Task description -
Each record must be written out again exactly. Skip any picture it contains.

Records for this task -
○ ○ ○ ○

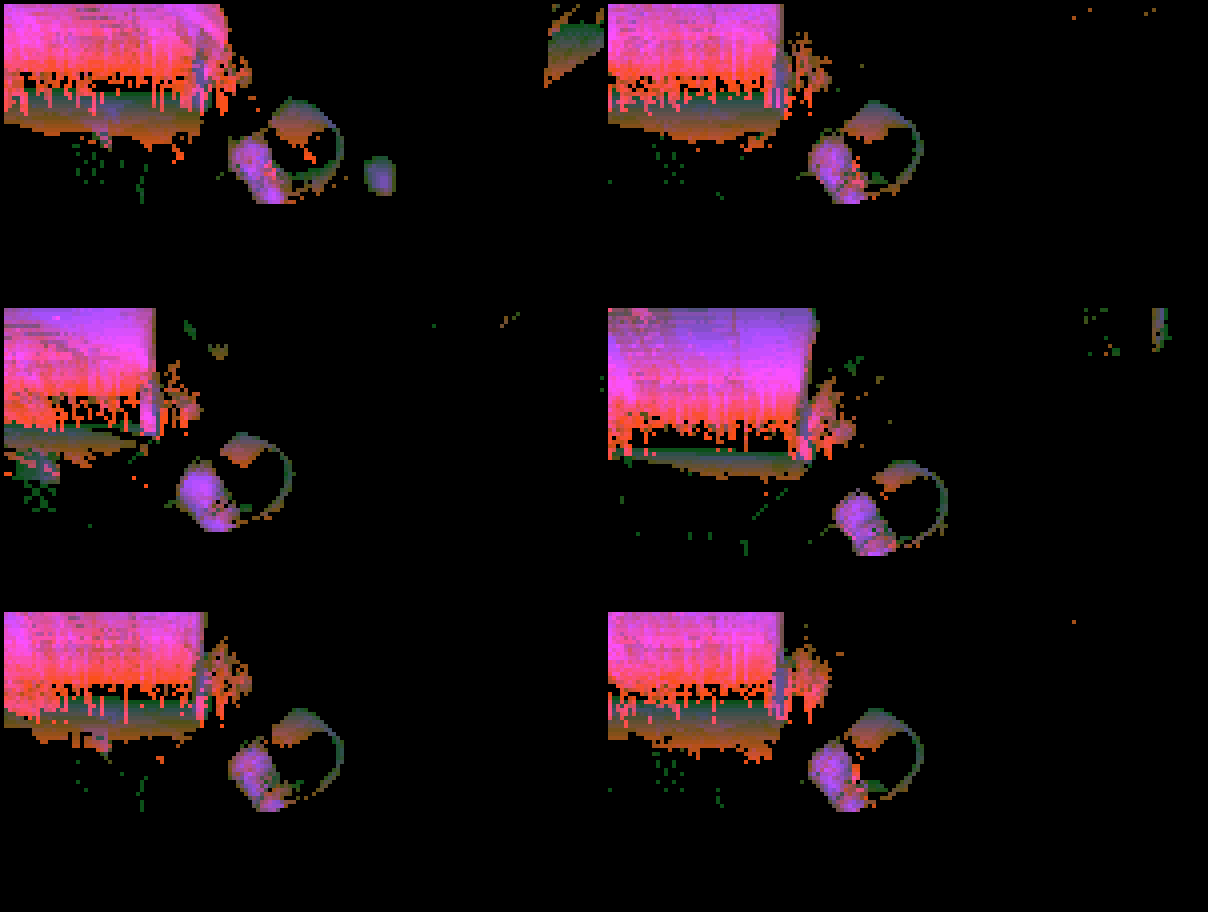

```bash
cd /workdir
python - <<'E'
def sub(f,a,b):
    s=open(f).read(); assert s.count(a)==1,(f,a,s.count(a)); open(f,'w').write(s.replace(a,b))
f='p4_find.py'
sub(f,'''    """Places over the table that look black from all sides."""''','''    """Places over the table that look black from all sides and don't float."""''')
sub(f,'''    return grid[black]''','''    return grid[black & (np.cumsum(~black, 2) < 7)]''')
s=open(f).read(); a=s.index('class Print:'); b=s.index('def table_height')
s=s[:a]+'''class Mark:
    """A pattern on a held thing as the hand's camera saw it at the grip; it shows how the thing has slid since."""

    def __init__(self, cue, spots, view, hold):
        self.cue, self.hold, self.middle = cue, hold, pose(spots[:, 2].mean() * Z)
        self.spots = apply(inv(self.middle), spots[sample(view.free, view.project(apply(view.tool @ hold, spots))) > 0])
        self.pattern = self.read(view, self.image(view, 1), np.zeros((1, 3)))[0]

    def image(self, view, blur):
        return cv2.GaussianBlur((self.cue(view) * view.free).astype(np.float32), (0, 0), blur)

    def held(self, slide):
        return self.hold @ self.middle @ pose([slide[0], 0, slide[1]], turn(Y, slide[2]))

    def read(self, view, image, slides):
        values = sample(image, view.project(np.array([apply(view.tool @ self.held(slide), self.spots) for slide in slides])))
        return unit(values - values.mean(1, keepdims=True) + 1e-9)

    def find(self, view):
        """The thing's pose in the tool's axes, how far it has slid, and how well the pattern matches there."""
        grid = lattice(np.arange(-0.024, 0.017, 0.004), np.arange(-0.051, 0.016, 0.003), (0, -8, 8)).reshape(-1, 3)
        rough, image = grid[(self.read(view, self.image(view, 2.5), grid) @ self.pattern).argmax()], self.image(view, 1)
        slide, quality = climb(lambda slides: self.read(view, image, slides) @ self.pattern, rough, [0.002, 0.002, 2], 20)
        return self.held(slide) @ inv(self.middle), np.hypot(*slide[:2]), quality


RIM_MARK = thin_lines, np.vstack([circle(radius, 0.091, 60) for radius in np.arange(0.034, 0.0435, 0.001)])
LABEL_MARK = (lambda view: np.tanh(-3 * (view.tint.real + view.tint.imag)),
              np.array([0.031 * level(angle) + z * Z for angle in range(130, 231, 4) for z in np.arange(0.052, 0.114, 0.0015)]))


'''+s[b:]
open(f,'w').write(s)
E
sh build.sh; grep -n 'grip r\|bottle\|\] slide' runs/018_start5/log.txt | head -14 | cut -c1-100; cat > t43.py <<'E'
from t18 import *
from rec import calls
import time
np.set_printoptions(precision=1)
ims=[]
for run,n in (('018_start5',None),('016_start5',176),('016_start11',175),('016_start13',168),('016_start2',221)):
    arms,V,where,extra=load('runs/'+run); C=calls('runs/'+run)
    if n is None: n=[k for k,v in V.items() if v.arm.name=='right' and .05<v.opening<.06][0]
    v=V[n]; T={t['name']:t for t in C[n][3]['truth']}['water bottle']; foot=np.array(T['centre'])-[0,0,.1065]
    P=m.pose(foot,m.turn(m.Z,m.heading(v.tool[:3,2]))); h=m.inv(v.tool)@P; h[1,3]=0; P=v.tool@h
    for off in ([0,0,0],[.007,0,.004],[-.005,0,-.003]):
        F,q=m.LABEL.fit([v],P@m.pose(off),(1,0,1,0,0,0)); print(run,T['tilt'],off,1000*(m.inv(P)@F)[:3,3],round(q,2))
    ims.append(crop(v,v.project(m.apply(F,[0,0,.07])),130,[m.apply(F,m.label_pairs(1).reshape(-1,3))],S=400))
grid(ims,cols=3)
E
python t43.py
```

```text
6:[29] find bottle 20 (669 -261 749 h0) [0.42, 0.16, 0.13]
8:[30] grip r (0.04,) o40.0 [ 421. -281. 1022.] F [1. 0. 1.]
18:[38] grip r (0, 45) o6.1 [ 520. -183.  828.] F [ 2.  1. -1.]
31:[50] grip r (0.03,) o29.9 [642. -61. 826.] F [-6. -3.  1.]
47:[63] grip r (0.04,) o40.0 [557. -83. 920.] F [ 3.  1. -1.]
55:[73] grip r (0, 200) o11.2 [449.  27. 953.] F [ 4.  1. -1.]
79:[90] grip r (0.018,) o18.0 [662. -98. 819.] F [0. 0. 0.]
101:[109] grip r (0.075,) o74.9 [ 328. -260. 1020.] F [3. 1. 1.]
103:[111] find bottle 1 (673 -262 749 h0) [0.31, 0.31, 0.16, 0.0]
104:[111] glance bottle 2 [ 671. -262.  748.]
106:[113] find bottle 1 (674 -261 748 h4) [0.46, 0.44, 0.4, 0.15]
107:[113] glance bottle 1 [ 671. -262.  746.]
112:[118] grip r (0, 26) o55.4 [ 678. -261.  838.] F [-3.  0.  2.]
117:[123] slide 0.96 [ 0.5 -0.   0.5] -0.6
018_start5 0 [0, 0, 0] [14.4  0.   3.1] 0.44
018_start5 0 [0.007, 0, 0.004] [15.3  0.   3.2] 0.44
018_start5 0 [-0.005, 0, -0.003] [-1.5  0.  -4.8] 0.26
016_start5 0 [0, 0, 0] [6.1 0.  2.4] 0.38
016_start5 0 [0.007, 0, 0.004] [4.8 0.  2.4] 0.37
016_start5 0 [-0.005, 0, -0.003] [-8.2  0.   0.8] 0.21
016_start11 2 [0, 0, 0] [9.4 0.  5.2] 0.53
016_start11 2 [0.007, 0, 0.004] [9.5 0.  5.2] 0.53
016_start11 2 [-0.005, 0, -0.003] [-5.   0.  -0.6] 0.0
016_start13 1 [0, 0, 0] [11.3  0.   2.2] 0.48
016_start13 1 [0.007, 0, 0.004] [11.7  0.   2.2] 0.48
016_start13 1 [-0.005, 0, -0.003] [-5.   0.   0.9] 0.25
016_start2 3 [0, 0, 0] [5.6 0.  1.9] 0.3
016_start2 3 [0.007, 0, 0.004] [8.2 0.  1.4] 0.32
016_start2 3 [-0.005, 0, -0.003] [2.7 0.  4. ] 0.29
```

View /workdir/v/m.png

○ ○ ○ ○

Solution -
```bash
cd /workdir
python - <<'E'
def sub(f,a,b):
    s=open(f).read(); assert s.count(a)==1,(f,a,s.count(a)); open(f,'w').write(s.replace(a,b))
f='p4_find.py'
sub(f,'''    """Places over the table that look black from all sides."""''','''    """Places over the table that look black from all sides and don't float."""''')
sub(f,'''    return grid[black]''','''    return grid[black & (np.cumsum(~black, 2) < 7)]''')
s=open(f).read(); a=s.index('class Print:'); b=s.index('def table_height')
s=s[:a]+'''class Mark:
    """A pattern on a held thing as the hand's camera saw it at the grip; it shows how the thing has slid since."""

    def __init__(self, cue, spots, view, hold):
        self.cue, self.hold, self.middle = cue, hold, pose(spots[:, 2].mean() * Z)
        self.spots = apply(inv(self.middle), spots[sample(view.free, view.project(apply(view.tool @ hold, spots))) > 0])
        self.pattern = self.read(view, self.image(view, 1), np.zeros((1, 3)))[0]

    def image(self, view, blur):
        return cv2.GaussianBlur((self.cue(view) * view.free).astype(np.float32), (0, 0), blur)

    def held(self, slide):
        return self.hold @ self.middle @ pose([slide[0], 0, slide[1]], turn(Y, slide[2]))

    def read(self, view, image, slides):
        values = sample(image, view.project(np.array([apply(view.tool @ self.held(slide), self.spots) for slide in slides])))
        return unit(values - values.mean(1, keepdims=True) + 1e-9)

    def find(self, view):
        """The thing's pose in the tool's axes, how far it has slid, and how well the pattern matches there."""
        grid = lattice(np.arange(-0.024, 0.017, 0.004), np.arange(-0.051, 0.016, 0.003), (0, -8, 8)).reshape(-1, 3)
        rough, image = grid[(self.read(view, self.image(view, 2.5), grid) @ self.pattern).argmax()], self.image(view, 1)
        slide, quality = climb(lambda slides: self.read(view, image, slides) @ self.pattern, rough, [0.002, 0.002, 2], 20)
        return self.held(slide) @ inv(self.middle), np.hypot(*slide[:2]), quality


RIM_MARK = thin_lines, np.vstack([circle(radius, 0.091, 60) for radius in np.arange(0.034, 0.0435, 0.001)])
LABEL_MARK = (lambda view: np.tanh(-3 * (view.tint.real + view.tint.imag)),
              np.array([0.031 * level(angle) + z * Z for angle in range(130, 231, 4) for z in np.arange(0.052, 0.114, 0.0015)]))


'''+s[b:]
open(f,'w').write(s)
E
sh build.sh; grep -n 'grip r\|bottle\|\] slide' runs/018_start5/log.txt | head -14 | cut -c1-100; cat > t43.py <<'E'
from t18 import *
from rec import calls
import time
np.set_printoptions(precision=1)
ims=[]
for run,n in (('018_start5',None),('016_start5',176),('016_start11',175),('016_start13',168),('016_start2',221)):
    arms,V,where,extra=load('runs/'+run); C=calls('runs/'+run)
    if n is None: n=[k for k,v in V.items() if v.arm.name=='right' and .05<v.opening<.06][0]
    v=V[n]; T={t['name']:t for t in C[n][3]['truth']}['water bottle']; foot=np.array(T['centre'])-[0,0,.1065]
    P=m.pose(foot,m.turn(m.Z,m.heading(v.tool[:3,2]))); h=m.inv(v.tool)@P; h[1,3]=0; P=v.tool@h
    for off in ([0,0,0],[.007,0,.004],[-.005,0,-.003]):
        F,q=m.LABEL.fit([v],P@m.pose(off),(1,0,1,0,0,0)); print(run,T['tilt'],off,1000*(m.inv(P)@F)[:3,3],round(q,2))
    ims.append(crop(v,v.project(m.apply(F,[0,0,.07])),130,[m.apply(F,m.label_pairs(1).reshape(-1,3))],S=400))
grid(ims,cols=3)
E
python t43.py
```

```text
6:[29] find bottle 20 (669 -261 749 h0) [0.42, 0.16, 0.13]
8:[30] grip r (0.04,) o40.0 [ 421. -281. 1022.] F [1. 0. 1.]
18:[38] grip r (0, 45) o6.1 [ 520. -183.  828.] F [ 2.  1. -1.]
31:[50] grip r (0.03,) o29.9 [642. -61. 826.] F [-6. -3.  1.]
47:[63] grip r (0.04,) o40.0 [557. -83. 920.] F [ 3.  1. -1.]
55:[73] grip r (0, 200) o11.2 [449.  27. 953.] F [ 4.  1. -1.]
79:[90] grip r (0.018,) o18.0 [662. -98. 819.] F [0. 0. 0.]
101:[109] grip r (0.075,) o74.9 [ 328. -260. 1020.] F [3. 1. 1.]
103:[111] find bottle 1 (673 -262 749 h0) [0.31, 0.31, 0.16, 0.0]
104:[111] glance bottle 2 [ 671. -262.  748.]
106:[113] find bottle 1 (674 -261 748 h4) [0.46, 0.44, 0.4, 0.15]
107:[113] glance bottle 1 [ 671. -262.  746.]
112:[118] grip r (0, 26) o55.4 [ 678. -261.  838.] F [-3.  0.  2.]
117:[123] slide 0.96 [ 0.5 -0.   0.5] -0.6
018_start5 0 [0, 0, 0] [14.4  0.   3.1] 0.44
018_start5 0 [0.007, 0, 0.004] [15.3  0.   3.2] 0.44
018_start5 0 [-0.005, 0, -0.003] [-1.5  0.  -4.8] 0.26
016_start5 0 [0, 0, 0] [6.1 0.  2.4] 0.38
016_start5 0 [0.007, 0, 0.004] [4.8 0.  2.4] 0.37
016_start5 0 [-0.005, 0, -0.003] [-8.2  0.   0.8] 0.21
016_start11 2 [0, 0, 0] [9.4 0.  5.2] 0.53
016_start11 2 [0.007, 0, 0.004] [9.5 0.  5.2] 0.53
016_start11 2 [-0.005, 0, -0.003] [-5.   0.  -0.6] 0.0
016_start13 1 [0, 0, 0] [11.3  0.   2.2] 0.48
016_start13 1 [0.007, 0, 0.004] [11.7  0.   2.2] 0.48
016_start13 1 [-0.005, 0, -0.003] [-5.   0.   0.9] 0.25
016_start2 3 [0, 0, 0] [5.6 0.  1.9] 0.3
016_start2 3 [0.007, 0, 0.004] [8.2 0.  1.4] 0.32
016_start2 3 [-0.005, 0, -0.003] [2.7 0.  4. ] 0.29
```

View /workdir/v/m.png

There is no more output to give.